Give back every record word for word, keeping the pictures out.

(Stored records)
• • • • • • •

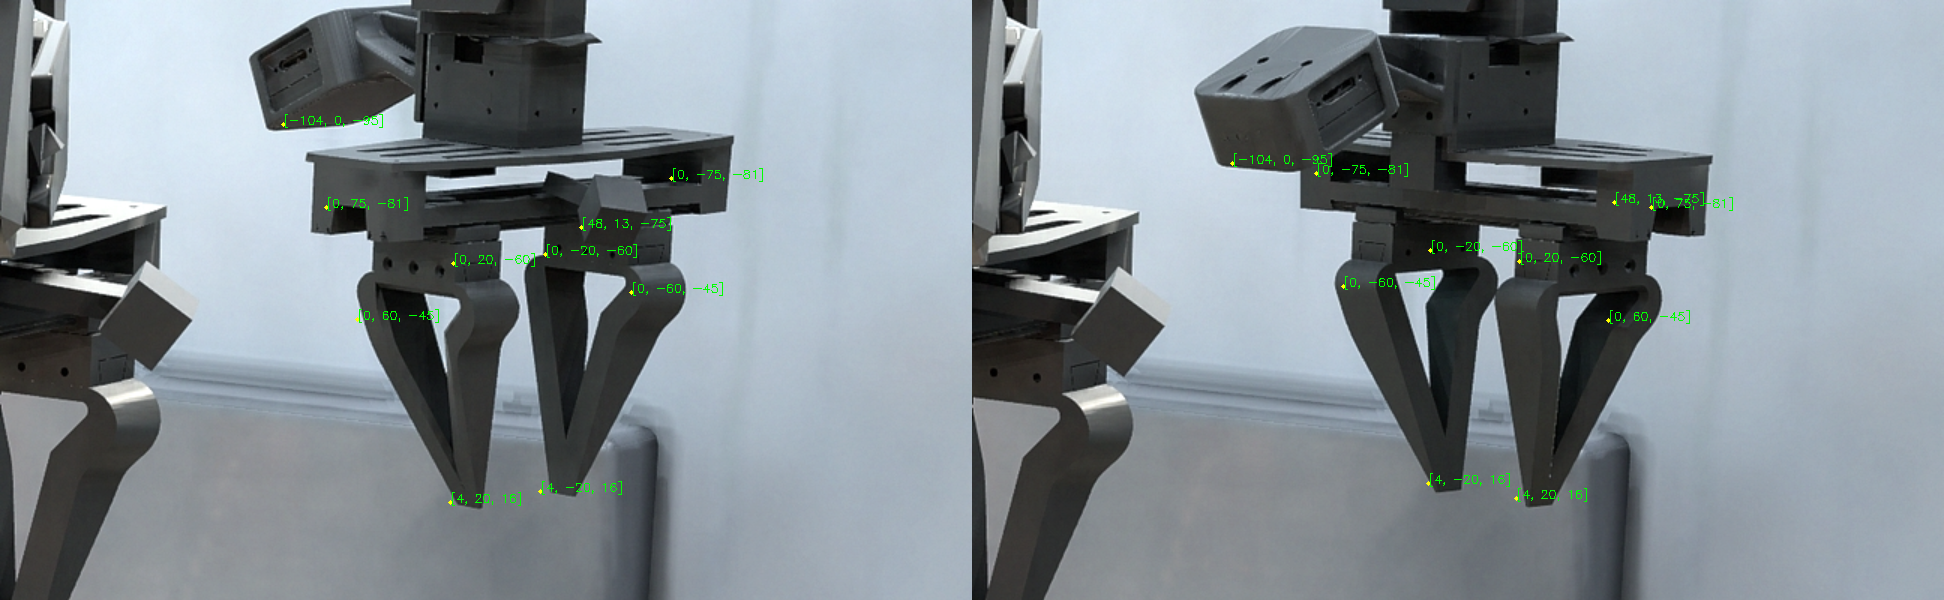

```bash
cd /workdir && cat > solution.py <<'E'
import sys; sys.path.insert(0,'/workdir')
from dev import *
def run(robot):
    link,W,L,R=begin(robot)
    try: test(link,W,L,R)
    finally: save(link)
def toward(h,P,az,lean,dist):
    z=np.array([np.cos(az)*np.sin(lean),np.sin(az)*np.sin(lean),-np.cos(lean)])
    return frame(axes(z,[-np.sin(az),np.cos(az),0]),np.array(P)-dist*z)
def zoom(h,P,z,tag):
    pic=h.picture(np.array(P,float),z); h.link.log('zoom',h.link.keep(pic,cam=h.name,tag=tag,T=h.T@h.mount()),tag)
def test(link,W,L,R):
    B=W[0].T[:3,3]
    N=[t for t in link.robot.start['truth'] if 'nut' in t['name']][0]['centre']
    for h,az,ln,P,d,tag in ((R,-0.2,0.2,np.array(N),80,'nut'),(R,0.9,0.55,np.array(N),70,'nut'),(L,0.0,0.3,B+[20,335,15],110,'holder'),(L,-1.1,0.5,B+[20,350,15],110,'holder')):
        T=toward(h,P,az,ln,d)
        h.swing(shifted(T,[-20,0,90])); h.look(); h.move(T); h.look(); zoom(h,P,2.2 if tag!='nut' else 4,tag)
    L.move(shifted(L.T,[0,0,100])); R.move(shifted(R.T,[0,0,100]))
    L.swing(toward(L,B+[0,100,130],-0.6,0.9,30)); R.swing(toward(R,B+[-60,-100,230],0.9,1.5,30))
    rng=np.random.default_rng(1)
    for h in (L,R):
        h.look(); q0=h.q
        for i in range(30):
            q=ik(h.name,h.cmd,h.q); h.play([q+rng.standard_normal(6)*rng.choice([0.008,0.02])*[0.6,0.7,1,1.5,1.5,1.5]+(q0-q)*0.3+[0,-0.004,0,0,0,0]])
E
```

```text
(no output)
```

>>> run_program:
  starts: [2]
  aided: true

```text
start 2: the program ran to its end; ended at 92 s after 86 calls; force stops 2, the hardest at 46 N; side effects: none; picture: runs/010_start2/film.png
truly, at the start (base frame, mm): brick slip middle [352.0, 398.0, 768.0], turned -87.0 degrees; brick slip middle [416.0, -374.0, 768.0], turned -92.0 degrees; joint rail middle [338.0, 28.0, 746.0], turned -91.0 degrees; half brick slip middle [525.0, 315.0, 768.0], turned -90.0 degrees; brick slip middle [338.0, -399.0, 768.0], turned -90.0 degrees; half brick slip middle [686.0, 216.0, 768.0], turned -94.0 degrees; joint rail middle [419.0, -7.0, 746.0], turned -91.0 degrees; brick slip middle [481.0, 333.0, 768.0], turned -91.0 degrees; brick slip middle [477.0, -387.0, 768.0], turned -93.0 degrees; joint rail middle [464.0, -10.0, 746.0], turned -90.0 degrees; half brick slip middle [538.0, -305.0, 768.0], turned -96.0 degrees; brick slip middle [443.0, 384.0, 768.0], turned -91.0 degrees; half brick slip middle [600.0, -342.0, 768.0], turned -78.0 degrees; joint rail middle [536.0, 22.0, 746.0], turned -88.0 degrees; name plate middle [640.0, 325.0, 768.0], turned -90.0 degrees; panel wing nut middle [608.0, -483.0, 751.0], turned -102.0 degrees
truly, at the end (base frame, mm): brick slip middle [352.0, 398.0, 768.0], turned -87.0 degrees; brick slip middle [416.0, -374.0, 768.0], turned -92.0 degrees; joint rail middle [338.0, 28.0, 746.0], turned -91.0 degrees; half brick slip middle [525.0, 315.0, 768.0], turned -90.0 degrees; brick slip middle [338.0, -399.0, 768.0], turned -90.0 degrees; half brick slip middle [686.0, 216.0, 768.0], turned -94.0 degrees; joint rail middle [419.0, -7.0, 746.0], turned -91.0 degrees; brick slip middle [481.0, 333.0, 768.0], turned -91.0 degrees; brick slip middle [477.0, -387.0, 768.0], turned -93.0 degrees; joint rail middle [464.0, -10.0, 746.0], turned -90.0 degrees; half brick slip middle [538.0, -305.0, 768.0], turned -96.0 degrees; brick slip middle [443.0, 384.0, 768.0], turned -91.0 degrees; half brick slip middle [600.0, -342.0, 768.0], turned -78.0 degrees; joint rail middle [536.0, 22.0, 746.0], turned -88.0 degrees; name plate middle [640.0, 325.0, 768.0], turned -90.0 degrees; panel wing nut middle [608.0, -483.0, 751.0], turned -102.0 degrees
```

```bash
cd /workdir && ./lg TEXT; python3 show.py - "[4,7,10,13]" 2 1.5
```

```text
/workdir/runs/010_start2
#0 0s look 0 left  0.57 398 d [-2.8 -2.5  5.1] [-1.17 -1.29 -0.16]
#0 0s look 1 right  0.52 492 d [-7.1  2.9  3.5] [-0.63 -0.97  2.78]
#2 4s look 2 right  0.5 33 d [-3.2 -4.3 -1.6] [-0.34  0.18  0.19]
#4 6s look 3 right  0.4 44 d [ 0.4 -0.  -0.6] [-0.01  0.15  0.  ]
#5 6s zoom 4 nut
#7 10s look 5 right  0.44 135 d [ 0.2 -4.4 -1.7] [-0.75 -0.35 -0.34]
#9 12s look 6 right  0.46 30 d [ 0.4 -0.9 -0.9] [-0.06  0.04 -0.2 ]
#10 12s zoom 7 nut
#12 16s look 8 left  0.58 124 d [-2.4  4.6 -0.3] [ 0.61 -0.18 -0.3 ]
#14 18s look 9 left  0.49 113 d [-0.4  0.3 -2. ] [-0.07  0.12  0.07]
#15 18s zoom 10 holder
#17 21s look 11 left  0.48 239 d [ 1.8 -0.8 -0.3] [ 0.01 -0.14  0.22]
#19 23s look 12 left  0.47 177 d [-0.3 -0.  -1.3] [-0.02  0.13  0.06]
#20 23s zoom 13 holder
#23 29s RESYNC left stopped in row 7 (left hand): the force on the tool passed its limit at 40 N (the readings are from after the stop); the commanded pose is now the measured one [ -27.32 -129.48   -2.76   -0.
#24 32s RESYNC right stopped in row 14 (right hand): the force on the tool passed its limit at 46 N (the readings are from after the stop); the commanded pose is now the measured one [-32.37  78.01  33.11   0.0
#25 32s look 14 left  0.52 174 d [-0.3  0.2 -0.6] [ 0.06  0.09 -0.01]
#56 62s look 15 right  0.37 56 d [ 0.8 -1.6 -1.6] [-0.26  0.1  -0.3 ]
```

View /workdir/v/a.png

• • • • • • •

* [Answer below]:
```bash
cd /workdir && cat > solution.py <<'E'
import sys; sys.path.insert(0,'/workdir')
from dev import *
def run(robot):
    link,W,L,R=begin(robot)
    try: test(link,W,L,R)
    finally: save(link)
def toward(h,P,az,lean,dist):
    z=np.array([np.cos(az)*np.sin(lean),np.sin(az)*np.sin(lean),-np.cos(lean)])
    return frame(axes(z,[-np.sin(az),np.cos(az),0]),np.array(P)-dist*z)
def zoom(h,P,z,tag):
    pic=h.picture(np.array(P,float),z); h.link.log('zoom',h.link.keep(pic,cam=h.name,tag=tag,T=h.T@h.mount()),tag)
def test(link,W,L,R):
    B=W[0].T[:3,3]
    N=[t for t in link.robot.start['truth'] if 'nut' in t['name']][0]['centre']
    for h,az,ln,P,d,tag in ((R,-0.2,0.2,np.array(N),80,'nut'),(R,0.9,0.55,np.array(N),70,'nut'),(L,0.0,0.3,B+[20,335,15],110,'holder'),(L,-1.1,0.5,B+[20,350,15],110,'holder')):
        T=toward(h,P,az,ln,d)
        h.swing(shifted(T,[-20,0,90])); h.look(); h.move(T); h.look(); zoom(h,P,2.2 if tag!='nut' else 4,tag)
    L.move(shifted(L.T,[0,0,100])); R.move(shifted(R.T,[0,0,100]))
    L.swing(toward(L,B+[0,100,130],-0.6,0.9,30)); R.swing(toward(R,B+[-60,-100,230],0.9,1.5,30))
    rng=np.random.default_rng(1)
    for h in (L,R):
        h.look(); q0=h.q
        for i in range(30):
            q=ik(h.name,h.cmd,h.q); h.play([q+rng.standard_normal(6)*rng.choice([0.008,0.02])*[0.6,0.7,1,1.5,1.5,1.5]+(q0-q)*0.3+[0,-0.004,0,0,0,0]])
E
```

```text
(no output)
```

>>> run_program:
  starts: [2]
  aided: true

```text
start 2: the program ran to its end; ended at 92 s after 86 calls; force stops 2, the hardest at 46 N; side effects: none; picture: runs/010_start2/film.png
truly, at the start (base frame, mm): brick slip middle [352.0, 398.0, 768.0], turned -87.0 degrees; brick slip middle [416.0, -374.0, 768.0], turned -92.0 degrees; joint rail middle [338.0, 28.0, 746.0], turned -91.0 degrees; half brick slip middle [525.0, 315.0, 768.0], turned -90.0 degrees; brick slip middle [338.0, -399.0, 768.0], turned -90.0 degrees; half brick slip middle [686.0, 216.0, 768.0], turned -94.0 degrees; joint rail middle [419.0, -7.0, 746.0], turned -91.0 degrees; brick slip middle [481.0, 333.0, 768.0], turned -91.0 degrees; brick slip middle [477.0, -387.0, 768.0], turned -93.0 degrees; joint rail middle [464.0, -10.0, 746.0], turned -90.0 degrees; half brick slip middle [538.0, -305.0, 768.0], turned -96.0 degrees; brick slip middle [443.0, 384.0, 768.0], turned -91.0 degrees; half brick slip middle [600.0, -342.0, 768.0], turned -78.0 degrees; joint rail middle [536.0, 22.0, 746.0], turned -88.0 degrees; name plate middle [640.0, 325.0, 768.0], turned -90.0 degrees; panel wing nut middle [608.0, -483.0, 751.0], turned -102.0 degrees
truly, at the end (base frame, mm): brick slip middle [352.0, 398.0, 768.0], turned -87.0 degrees; brick slip middle [416.0, -374.0, 768.0], turned -92.0 degrees; joint rail middle [338.0, 28.0, 746.0], turned -91.0 degrees; half brick slip middle [525.0, 315.0, 768.0], turned -90.0 degrees; brick slip middle [338.0, -399.0, 768.0], turned -90.0 degrees; half brick slip middle [686.0, 216.0, 768.0], turned -94.0 degrees; joint rail middle [419.0, -7.0, 746.0], turned -91.0 degrees; brick slip middle [481.0, 333.0, 768.0], turned -91.0 degrees; brick slip middle [477.0, -387.0, 768.0], turned -93.0 degrees; joint rail middle [464.0, -10.0, 746.0], turned -90.0 degrees; half brick slip middle [538.0, -305.0, 768.0], turned -96.0 degrees; brick slip middle [443.0, 384.0, 768.0], turned -91.0 degrees; half brick slip middle [600.0, -342.0, 768.0], turned -78.0 degrees; joint rail middle [536.0, 22.0, 746.0], turned -88.0 degrees; name plate middle [640.0, 325.0, 768.0], turned -90.0 degrees; panel wing nut middle [608.0, -483.0, 751.0], turned -102.0 degrees
```

```bash
cd /workdir && ./lg TEXT; python3 show.py - "[4,7,10,13]" 2 1.5
```

```text
/workdir/runs/010_start2
#0 0s look 0 left  0.57 398 d [-2.8 -2.5  5.1] [-1.17 -1.29 -0.16]
#0 0s look 1 right  0.52 492 d [-7.1  2.9  3.5] [-0.63 -0.97  2.78]
#2 4s look 2 right  0.5 33 d [-3.2 -4.3 -1.6] [-0.34  0.18  0.19]
#4 6s look 3 right  0.4 44 d [ 0.4 -0.  -0.6] [-0.01  0.15  0.  ]
#5 6s zoom 4 nut
#7 10s look 5 right  0.44 135 d [ 0.2 -4.4 -1.7] [-0.75 -0.35 -0.34]
#9 12s look 6 right  0.46 30 d [ 0.4 -0.9 -0.9] [-0.06  0.04 -0.2 ]
#10 12s zoom 7 nut
#12 16s look 8 left  0.58 124 d [-2.4  4.6 -0.3] [ 0.61 -0.18 -0.3 ]
#14 18s look 9 left  0.49 113 d [-0.4  0.3 -2. ] [-0.07  0.12  0.07]
#15 18s zoom 10 holder
#17 21s look 11 left  0.48 239 d [ 1.8 -0.8 -0.3] [ 0.01 -0.14  0.22]
#19 23s look 12 left  0.47 177 d [-0.3 -0.  -1.3] [-0.02  0.13  0.06]
#20 23s zoom 13 holder
#23 29s RESYNC left stopped in row 7 (left hand): the force on the tool passed its limit at 40 N (the readings are from after the stop); the commanded pose is now the measured one [ -27.32 -129.48   -2.76   -0.
#24 32s RESYNC right stopped in row 14 (right hand): the force on the tool passed its limit at 46 N (the readings are from after the stop); the commanded pose is now the measured one [-32.37  78.01  33.11   0.0
#25 32s look 14 left  0.52 174 d [-0.3  0.2 -0.6] [ 0.06  0.09 -0.01]
#56 62s look 15 right  0.37 56 d [ 0.8 -1.6 -1.6] [-0.26  0.1  -0.3 ]
```

View /workdir/v/a.png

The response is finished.